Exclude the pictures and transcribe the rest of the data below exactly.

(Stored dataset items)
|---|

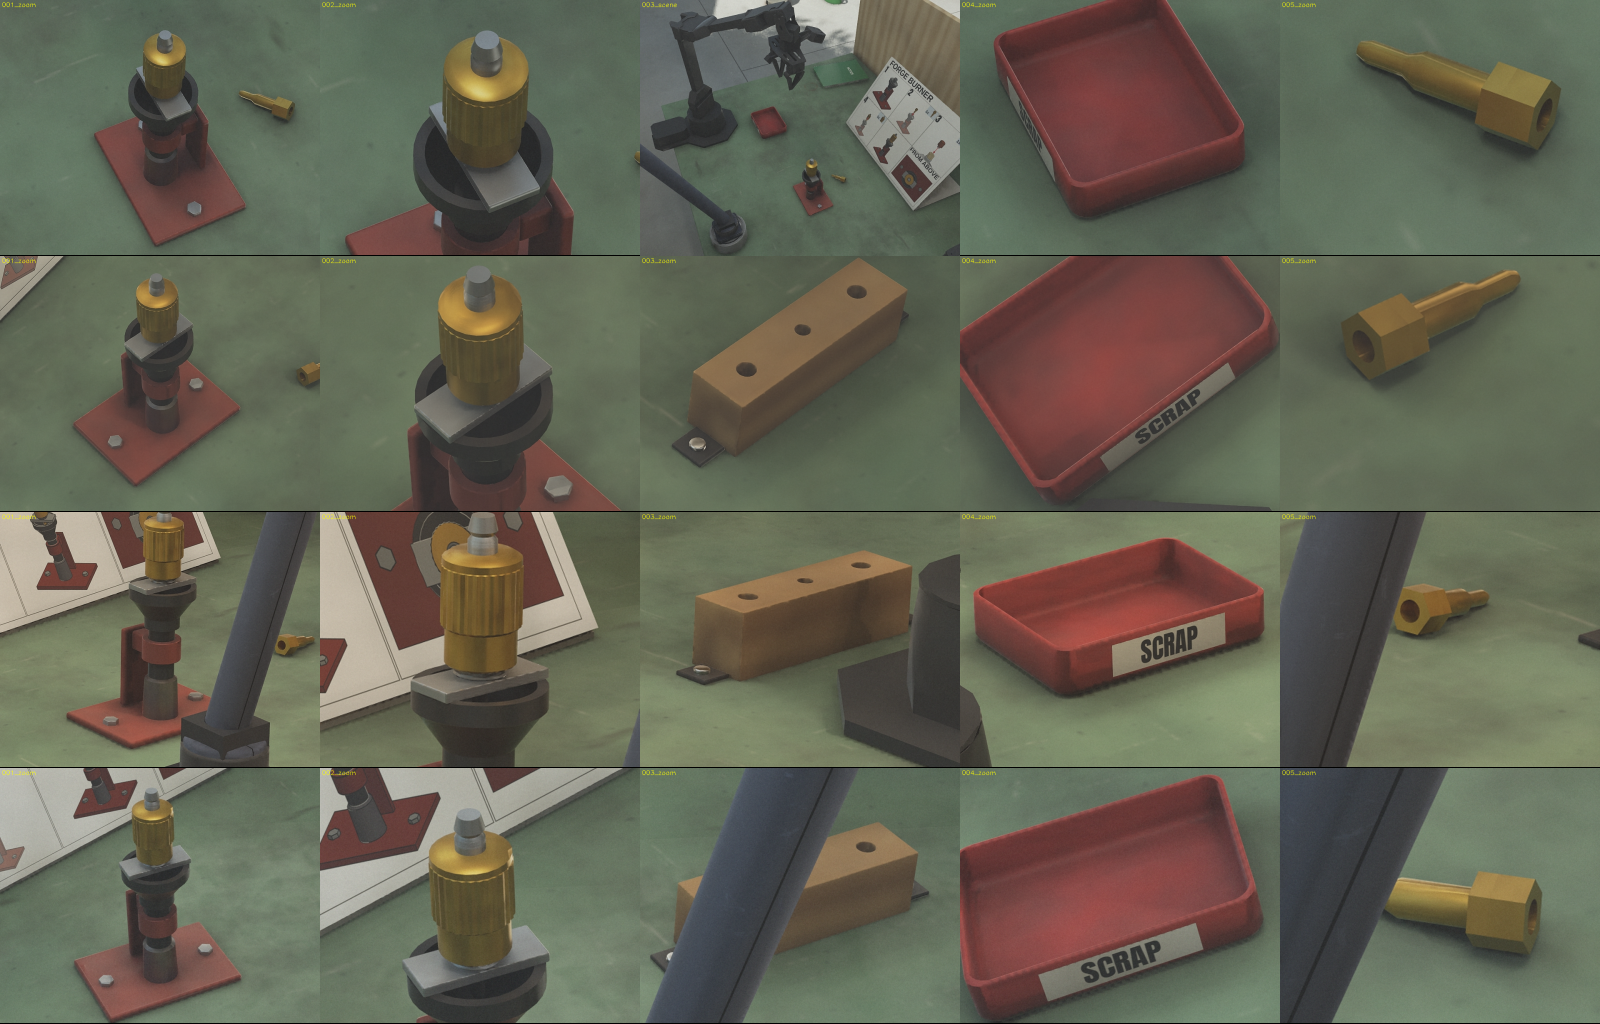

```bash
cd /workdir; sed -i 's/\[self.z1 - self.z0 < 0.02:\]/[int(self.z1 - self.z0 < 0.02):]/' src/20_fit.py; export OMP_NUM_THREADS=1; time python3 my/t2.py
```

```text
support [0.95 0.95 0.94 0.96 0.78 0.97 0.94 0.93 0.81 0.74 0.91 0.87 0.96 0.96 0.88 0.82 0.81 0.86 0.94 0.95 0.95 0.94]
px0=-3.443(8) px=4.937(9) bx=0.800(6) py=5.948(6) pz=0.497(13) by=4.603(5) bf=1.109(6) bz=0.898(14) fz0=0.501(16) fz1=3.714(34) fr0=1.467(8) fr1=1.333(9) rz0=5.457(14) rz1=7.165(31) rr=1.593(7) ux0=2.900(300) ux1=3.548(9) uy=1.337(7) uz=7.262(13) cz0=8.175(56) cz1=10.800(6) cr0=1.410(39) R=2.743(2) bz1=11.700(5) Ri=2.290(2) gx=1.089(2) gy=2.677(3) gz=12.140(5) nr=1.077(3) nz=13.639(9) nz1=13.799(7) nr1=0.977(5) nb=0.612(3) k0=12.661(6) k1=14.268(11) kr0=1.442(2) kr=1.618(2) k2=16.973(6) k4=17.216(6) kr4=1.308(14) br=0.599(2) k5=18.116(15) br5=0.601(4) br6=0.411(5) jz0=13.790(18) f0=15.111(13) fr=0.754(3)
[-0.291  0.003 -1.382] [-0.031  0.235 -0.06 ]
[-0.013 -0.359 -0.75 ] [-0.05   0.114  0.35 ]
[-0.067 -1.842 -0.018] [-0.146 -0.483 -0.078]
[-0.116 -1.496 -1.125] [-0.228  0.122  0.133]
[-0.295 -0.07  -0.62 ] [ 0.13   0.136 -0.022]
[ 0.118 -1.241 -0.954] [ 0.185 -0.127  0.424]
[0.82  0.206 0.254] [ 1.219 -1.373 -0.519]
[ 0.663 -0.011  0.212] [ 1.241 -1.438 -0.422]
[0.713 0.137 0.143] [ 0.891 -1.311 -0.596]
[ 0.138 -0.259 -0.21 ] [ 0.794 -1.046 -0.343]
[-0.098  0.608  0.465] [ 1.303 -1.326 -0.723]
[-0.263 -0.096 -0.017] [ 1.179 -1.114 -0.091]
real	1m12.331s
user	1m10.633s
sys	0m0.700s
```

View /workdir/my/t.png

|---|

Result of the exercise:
```bash
cd /workdir; sed -i 's/\[self.z1 - self.z0 < 0.02:\]/[int(self.z1 - self.z0 < 0.02):]/' src/20_fit.py; export OMP_NUM_THREADS=1; time python3 my/t2.py
```

```text
support [0.95 0.95 0.94 0.96 0.78 0.97 0.94 0.93 0.81 0.74 0.91 0.87 0.96 0.96 0.88 0.82 0.81 0.86 0.94 0.95 0.95 0.94]
px0=-3.443(8) px=4.937(9) bx=0.800(6) py=5.948(6) pz=0.497(13) by=4.603(5) bf=1.109(6) bz=0.898(14) fz0=0.501(16) fz1=3.714(34) fr0=1.467(8) fr1=1.333(9) rz0=5.457(14) rz1=7.165(31) rr=1.593(7) ux0=2.900(300) ux1=3.548(9) uy=1.337(7) uz=7.262(13) cz0=8.175(56) cz1=10.800(6) cr0=1.410(39) R=2.743(2) bz1=11.700(5) Ri=2.290(2) gx=1.089(2) gy=2.677(3) gz=12.140(5) nr=1.077(3) nz=13.639(9) nz1=13.799(7) nr1=0.977(5) nb=0.612(3) k0=12.661(6) k1=14.268(11) kr0=1.442(2) kr=1.618(2) k2=16.973(6) k4=17.216(6) kr4=1.308(14) br=0.599(2) k5=18.116(15) br5=0.601(4) br6=0.411(5) jz0=13.790(18) f0=15.111(13) fr=0.754(3)
[-0.291  0.003 -1.382] [-0.031  0.235 -0.06 ]
[-0.013 -0.359 -0.75 ] [-0.05   0.114  0.35 ]
[-0.067 -1.842 -0.018] [-0.146 -0.483 -0.078]
[-0.116 -1.496 -1.125] [-0.228  0.122  0.133]
[-0.295 -0.07  -0.62 ] [ 0.13   0.136 -0.022]
[ 0.118 -1.241 -0.954] [ 0.185 -0.127  0.424]
[0.82  0.206 0.254] [ 1.219 -1.373 -0.519]
[ 0.663 -0.011  0.212] [ 1.241 -1.438 -0.422]
[0.713 0.137 0.143] [ 0.891 -1.311 -0.596]
[ 0.138 -0.259 -0.21 ] [ 0.794 -1.046 -0.343]
[-0.098  0.608  0.465] [ 1.303 -1.326 -0.723]
[-0.263 -0.096 -0.017] [ 1.179 -1.114 -0.091]
real	1m12.331s
user	1m10.633s
sys	0m0.700s
```

View /workdir/my/t.png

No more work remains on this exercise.